И с этими словами он повернулся, да и вышел. Мутно было на душе, тягостно. Когда ехал в Дубровицы, питал надежду, что найдут они тропу к примирению, ибо в ней была главная важность. Он глядел в будущее и предвидел большие беды от растущей несогласности. Но мог ли он порвать с царевной, с Милославскими? С царевной как с женщиной — мог. Но с ее станом — нет, не мог. Ибо это означало бы предательство, а вся натура его была противна какому-либо предательству.
Он был обязан своим возвышением брату царевны Софьи — Федору, царю. Федор видел в нем человека с истинно государственным умом. После Ртищева, после Ордын-Нащокина, после Матвеева не было на Москве другого такого. И Софья как бы восприняла его, как бы унаследовала. А может, и сам Федор перед кончиною наказывал ей, как самой даровитой среди Милославских, опереться на князя Василия.

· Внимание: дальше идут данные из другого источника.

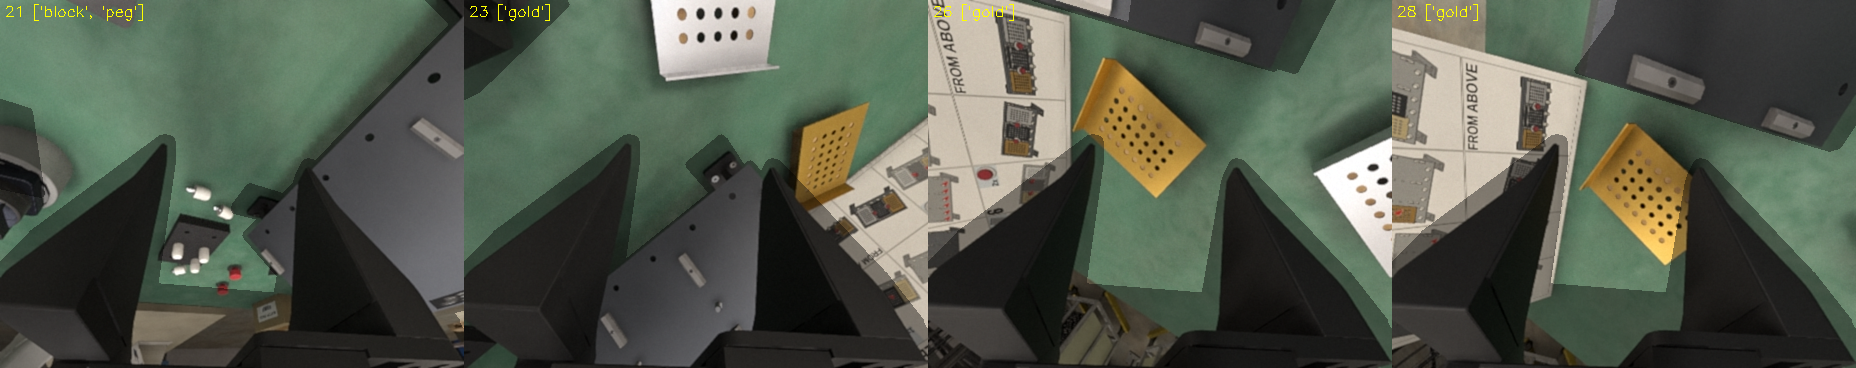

Гордячка она, не признается, коли так было. И сладу нет с ее упрямством, когда речь заходит о примирении с Петром, с Нарышкиными, с мачехой — царицей Натальей.
— Еще чего! — выпалила однажды. — С лапотницей-то мириться?! В Смоленске в лаптях хаживала, аки простая баба. В случай попала, батюшке глянулась, очи у него замутилися, затмение нашло.
Ехали долго. После дождя дорога размокла, и колеса вязли. То и дело через тракт сигали зайцы, пугая лошадей. А однажды матерой лось встал, как хозяин, посередке и, наклонив голову, угрожающе потряхивал рогами. Пистолетный выстрел подействовал: лось скакнул в чащу.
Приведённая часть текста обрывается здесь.